There are many little changes in everyday lives and some major financial commitments we can take that benefit the environment and also lower the cost of utility bills.
Saving energy means using fewer energy resources to perform the same tasks, this translates to lower energy costs. In order to save energy, you need to know where it is being spent and how it can be used most efficiently. Save energy by turning off appliances while you’re not using them; this costs so little, yet this habit will help you save plenty of energy.

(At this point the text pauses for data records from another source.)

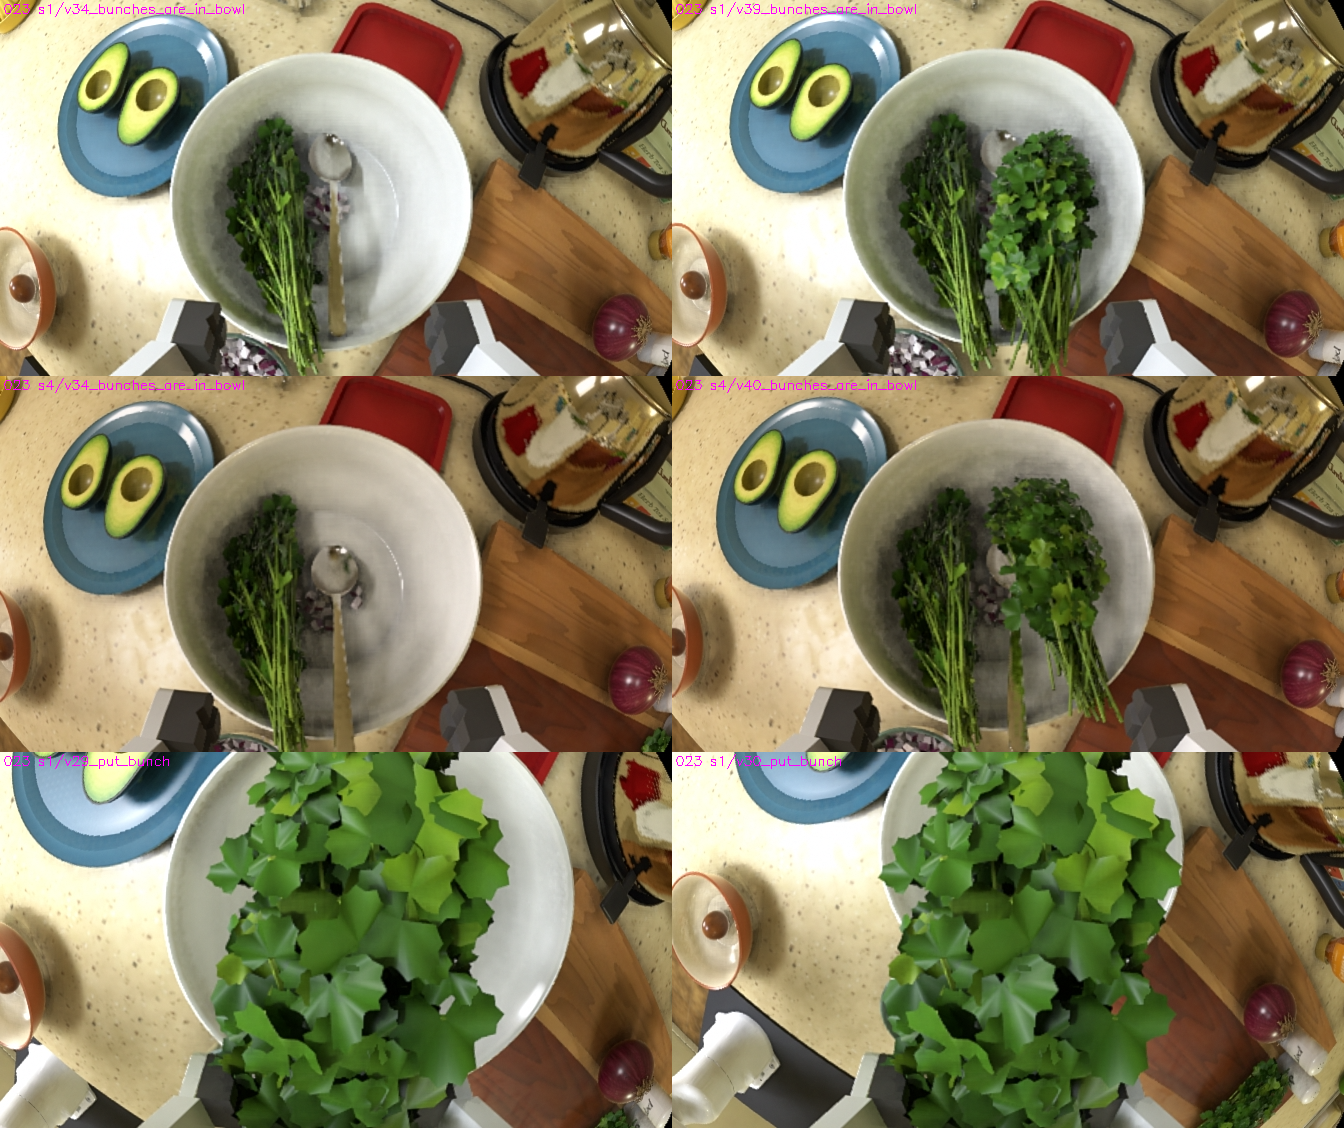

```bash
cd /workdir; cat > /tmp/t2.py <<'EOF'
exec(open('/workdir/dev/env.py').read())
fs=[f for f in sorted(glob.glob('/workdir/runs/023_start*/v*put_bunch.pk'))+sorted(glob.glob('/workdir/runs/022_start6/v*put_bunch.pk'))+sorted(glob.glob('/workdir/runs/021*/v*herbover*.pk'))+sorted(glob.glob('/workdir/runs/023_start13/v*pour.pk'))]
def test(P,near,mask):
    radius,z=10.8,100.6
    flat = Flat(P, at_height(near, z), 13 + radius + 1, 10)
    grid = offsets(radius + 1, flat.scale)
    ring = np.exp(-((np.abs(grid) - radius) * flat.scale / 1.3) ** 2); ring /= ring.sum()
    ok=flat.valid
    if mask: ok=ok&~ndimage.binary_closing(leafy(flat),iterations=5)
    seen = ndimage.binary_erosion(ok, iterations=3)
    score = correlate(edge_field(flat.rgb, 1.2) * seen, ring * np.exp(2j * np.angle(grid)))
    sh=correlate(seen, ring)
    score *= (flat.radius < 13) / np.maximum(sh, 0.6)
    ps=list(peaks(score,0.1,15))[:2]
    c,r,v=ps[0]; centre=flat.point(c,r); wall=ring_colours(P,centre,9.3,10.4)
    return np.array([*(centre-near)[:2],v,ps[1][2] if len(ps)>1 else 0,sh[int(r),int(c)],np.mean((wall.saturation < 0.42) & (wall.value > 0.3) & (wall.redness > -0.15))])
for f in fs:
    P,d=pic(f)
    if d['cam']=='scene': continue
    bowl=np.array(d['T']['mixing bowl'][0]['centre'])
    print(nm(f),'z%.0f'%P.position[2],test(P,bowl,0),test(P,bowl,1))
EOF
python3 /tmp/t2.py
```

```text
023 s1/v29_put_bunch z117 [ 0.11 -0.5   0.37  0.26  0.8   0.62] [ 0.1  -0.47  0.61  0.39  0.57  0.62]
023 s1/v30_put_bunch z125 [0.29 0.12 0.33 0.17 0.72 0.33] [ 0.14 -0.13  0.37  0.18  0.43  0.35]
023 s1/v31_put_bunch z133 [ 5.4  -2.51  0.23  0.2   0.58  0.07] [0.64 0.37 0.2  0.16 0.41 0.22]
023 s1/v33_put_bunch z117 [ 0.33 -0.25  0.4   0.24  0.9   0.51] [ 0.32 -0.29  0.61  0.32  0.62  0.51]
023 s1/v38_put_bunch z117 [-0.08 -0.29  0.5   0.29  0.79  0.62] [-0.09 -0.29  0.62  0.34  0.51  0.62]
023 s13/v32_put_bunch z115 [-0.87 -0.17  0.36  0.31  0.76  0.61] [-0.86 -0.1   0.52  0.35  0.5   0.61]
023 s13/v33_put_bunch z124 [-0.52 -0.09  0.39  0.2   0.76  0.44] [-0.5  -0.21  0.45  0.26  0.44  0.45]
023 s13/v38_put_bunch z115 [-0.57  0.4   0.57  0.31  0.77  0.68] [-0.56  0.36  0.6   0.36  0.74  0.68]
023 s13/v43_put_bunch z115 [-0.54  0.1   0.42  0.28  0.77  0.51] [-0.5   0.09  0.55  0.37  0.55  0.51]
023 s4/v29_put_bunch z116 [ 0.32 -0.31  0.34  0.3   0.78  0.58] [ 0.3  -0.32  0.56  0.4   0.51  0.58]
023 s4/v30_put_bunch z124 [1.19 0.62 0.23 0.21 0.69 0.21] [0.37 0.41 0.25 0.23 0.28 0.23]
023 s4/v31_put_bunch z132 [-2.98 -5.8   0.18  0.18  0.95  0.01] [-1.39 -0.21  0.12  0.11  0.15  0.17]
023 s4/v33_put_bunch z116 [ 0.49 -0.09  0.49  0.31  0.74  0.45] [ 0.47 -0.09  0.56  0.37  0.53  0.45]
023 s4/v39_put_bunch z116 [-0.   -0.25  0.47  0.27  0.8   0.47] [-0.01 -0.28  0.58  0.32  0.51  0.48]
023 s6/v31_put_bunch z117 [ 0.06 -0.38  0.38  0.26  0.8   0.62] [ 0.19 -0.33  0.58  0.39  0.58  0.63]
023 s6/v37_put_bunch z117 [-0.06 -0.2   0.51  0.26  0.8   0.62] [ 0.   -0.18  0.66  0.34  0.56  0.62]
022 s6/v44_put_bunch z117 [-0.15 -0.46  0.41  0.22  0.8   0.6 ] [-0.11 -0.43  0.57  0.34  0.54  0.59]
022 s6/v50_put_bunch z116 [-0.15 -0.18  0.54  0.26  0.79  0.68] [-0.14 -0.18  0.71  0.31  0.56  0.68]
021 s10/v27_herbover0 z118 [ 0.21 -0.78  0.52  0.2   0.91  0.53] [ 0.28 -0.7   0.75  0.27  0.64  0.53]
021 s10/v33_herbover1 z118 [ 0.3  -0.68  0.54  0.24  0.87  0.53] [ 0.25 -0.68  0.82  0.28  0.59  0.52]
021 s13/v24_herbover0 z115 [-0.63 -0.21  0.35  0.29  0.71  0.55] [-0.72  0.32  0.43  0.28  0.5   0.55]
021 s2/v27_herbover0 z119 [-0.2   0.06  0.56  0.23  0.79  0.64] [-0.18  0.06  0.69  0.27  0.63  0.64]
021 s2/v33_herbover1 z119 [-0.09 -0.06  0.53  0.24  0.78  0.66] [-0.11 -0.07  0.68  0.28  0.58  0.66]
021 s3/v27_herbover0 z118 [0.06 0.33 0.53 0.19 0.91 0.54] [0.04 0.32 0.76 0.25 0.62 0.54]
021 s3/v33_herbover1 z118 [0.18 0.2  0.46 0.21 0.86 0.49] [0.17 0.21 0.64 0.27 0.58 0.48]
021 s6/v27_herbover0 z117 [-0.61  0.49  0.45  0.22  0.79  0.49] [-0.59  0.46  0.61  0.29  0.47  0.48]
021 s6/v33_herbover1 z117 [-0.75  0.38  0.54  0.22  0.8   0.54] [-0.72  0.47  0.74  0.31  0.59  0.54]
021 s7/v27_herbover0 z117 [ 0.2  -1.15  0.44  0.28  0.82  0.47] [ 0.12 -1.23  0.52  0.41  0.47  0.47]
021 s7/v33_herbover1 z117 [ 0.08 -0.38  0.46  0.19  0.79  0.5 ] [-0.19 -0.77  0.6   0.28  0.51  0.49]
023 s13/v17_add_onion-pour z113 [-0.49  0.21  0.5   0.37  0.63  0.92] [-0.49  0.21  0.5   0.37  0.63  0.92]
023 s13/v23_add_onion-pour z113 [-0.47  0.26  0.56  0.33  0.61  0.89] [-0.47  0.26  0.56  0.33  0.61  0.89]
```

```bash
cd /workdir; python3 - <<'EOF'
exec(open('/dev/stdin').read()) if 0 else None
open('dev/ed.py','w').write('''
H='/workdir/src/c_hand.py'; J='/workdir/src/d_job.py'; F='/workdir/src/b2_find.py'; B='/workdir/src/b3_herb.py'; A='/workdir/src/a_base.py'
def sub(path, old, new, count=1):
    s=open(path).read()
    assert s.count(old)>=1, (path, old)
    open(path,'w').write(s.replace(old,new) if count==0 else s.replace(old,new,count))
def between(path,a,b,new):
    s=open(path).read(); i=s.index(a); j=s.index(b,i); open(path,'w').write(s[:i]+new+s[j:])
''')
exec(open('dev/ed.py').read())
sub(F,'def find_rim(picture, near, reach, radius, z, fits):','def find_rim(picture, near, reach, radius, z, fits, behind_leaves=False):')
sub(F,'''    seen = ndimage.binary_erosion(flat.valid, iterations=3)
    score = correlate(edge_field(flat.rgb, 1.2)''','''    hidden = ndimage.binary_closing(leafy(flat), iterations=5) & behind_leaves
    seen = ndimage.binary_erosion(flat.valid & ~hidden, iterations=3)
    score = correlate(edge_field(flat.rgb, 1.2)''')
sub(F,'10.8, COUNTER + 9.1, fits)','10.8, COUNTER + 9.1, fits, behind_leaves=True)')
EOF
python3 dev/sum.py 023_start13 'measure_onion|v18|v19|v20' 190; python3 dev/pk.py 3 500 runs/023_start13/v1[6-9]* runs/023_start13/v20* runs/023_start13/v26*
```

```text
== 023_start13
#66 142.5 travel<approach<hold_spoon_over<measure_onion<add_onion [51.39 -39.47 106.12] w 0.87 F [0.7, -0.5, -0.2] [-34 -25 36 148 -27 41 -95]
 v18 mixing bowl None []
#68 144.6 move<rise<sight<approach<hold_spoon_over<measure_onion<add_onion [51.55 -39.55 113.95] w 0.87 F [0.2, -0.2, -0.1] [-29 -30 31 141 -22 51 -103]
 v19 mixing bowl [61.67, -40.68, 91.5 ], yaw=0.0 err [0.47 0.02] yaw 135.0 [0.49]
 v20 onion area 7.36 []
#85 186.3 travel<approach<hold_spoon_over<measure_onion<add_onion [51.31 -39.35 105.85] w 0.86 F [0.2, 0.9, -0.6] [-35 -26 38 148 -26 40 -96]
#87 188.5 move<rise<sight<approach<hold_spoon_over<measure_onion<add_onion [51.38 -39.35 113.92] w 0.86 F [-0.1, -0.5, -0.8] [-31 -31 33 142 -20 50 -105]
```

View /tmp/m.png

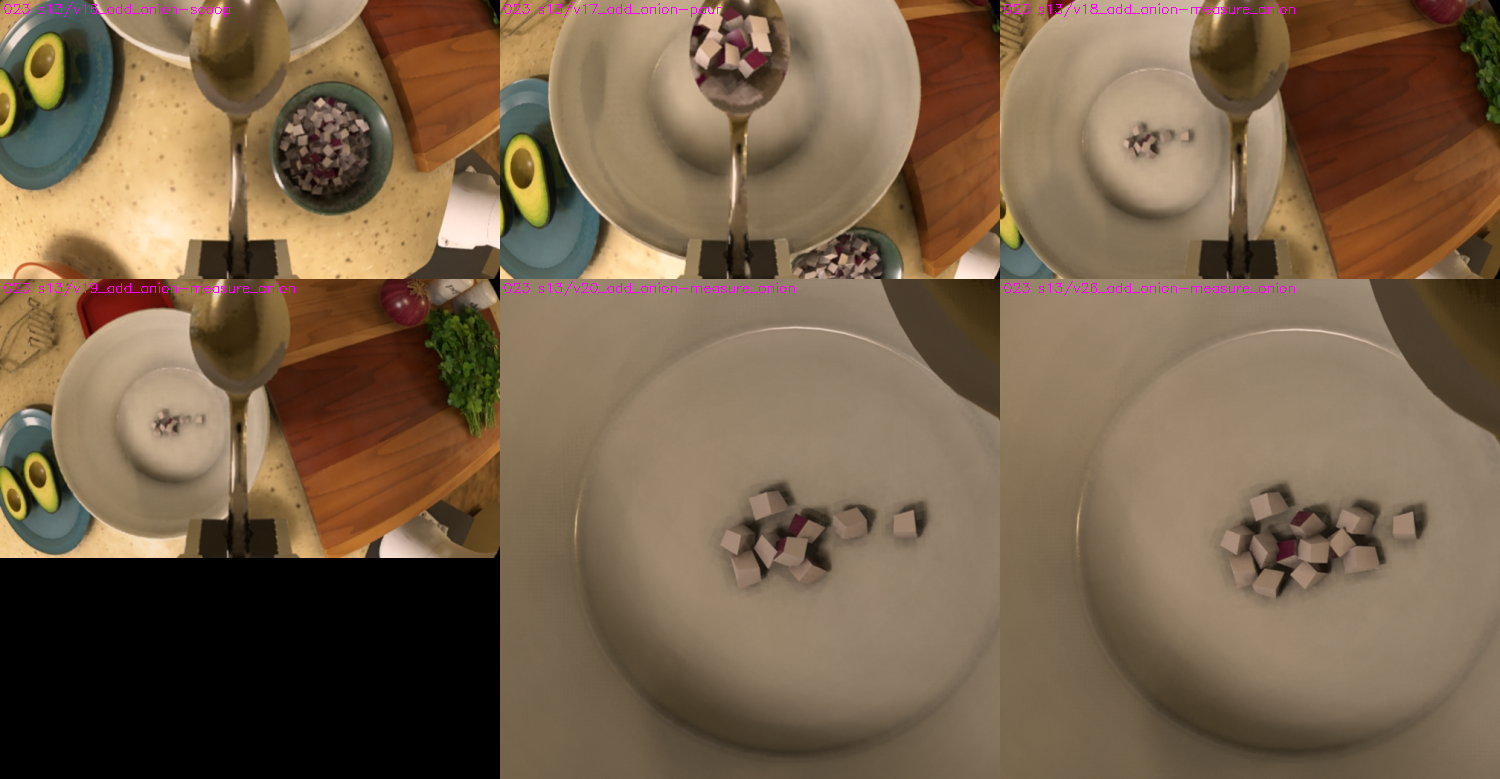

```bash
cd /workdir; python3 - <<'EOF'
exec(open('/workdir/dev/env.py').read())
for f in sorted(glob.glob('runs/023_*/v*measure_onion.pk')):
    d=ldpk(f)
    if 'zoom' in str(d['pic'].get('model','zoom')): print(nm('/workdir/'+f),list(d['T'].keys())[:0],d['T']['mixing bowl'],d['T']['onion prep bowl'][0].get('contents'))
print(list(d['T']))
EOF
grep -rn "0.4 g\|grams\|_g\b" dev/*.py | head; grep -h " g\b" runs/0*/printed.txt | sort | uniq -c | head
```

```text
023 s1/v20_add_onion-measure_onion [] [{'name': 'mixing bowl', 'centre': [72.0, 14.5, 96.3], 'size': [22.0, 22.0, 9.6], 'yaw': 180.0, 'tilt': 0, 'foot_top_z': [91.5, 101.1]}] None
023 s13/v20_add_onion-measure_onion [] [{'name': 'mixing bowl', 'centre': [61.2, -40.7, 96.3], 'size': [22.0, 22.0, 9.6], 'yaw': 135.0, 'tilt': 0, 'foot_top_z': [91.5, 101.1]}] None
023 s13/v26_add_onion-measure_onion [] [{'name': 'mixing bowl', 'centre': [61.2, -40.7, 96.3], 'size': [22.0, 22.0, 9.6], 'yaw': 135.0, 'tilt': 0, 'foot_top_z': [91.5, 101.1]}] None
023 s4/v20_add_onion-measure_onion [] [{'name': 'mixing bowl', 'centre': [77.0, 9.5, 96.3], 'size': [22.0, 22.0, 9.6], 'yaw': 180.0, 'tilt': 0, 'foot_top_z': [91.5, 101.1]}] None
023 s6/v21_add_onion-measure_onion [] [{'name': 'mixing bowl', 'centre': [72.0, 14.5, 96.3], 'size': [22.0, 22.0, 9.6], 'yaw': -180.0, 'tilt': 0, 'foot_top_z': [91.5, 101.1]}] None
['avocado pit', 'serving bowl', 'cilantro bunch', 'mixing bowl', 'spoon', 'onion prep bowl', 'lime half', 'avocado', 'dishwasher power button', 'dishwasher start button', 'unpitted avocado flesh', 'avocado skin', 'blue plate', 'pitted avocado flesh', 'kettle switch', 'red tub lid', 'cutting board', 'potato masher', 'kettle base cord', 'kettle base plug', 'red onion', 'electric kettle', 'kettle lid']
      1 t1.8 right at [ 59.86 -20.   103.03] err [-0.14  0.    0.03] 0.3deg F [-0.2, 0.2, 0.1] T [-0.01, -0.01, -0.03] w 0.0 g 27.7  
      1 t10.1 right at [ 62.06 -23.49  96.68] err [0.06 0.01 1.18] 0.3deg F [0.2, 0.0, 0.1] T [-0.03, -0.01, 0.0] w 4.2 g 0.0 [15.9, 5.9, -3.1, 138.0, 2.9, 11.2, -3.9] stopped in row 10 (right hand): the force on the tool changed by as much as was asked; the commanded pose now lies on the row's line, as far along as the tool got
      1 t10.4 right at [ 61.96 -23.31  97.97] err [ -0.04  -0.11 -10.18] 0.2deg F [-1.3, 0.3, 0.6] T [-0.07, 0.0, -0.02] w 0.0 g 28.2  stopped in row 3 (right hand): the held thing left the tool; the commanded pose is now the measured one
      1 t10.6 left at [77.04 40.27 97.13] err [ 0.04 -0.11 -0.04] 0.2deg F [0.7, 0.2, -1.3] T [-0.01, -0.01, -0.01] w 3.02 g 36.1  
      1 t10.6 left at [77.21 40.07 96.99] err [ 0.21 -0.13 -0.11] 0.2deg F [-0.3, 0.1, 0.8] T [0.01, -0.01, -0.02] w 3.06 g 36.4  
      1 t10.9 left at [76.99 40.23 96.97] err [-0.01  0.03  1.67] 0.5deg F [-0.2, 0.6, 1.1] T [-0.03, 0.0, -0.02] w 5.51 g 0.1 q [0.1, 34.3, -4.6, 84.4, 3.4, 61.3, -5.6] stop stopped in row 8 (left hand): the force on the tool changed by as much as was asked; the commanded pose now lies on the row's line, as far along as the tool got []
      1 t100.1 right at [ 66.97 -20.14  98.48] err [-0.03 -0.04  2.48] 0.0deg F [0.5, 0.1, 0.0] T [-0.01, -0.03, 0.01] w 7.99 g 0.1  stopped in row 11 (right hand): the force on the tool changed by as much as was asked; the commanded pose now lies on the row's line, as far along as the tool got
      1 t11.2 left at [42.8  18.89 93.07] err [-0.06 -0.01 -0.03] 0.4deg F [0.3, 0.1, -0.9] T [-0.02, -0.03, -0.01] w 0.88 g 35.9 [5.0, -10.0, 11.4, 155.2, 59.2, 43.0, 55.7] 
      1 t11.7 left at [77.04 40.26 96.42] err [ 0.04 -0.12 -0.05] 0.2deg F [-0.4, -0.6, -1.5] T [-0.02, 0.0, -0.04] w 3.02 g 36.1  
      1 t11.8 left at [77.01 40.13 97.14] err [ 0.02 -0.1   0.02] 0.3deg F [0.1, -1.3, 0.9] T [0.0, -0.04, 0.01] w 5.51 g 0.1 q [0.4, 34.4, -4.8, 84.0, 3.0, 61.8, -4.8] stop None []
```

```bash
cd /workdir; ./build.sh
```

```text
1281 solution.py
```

1. Replace your light bulbs with LED lights
Traditional light bulbs use so much energy and must be changed regularly. Halogen incandescent bulbs, light-emitting diode rating (LED) bulbs use approximately 25-80% less energy, and last 3 to 25 times as long. While energy-efficient bulbs cost more on the rack, they have lower operating costs and longer lifetimes.
2. Make Use of a Smart or Programmable Thermostat
An energy-efficient thermostat may be programmed to turn off while you’re sleeping or when you’re gone. Installing a configurable thermostat means lessening your heating and cooling costs without replacing your air conditioning system. If you use a programmable thermostat, you might save $180 per year on your energy bill. You may also choose from several programmable thermostats that work to meet your needs on a monthly, daily, or even hourly basis. Additional functions of thermostats provide indicators that notify you when you know the HVAC device or filters need to be replaced.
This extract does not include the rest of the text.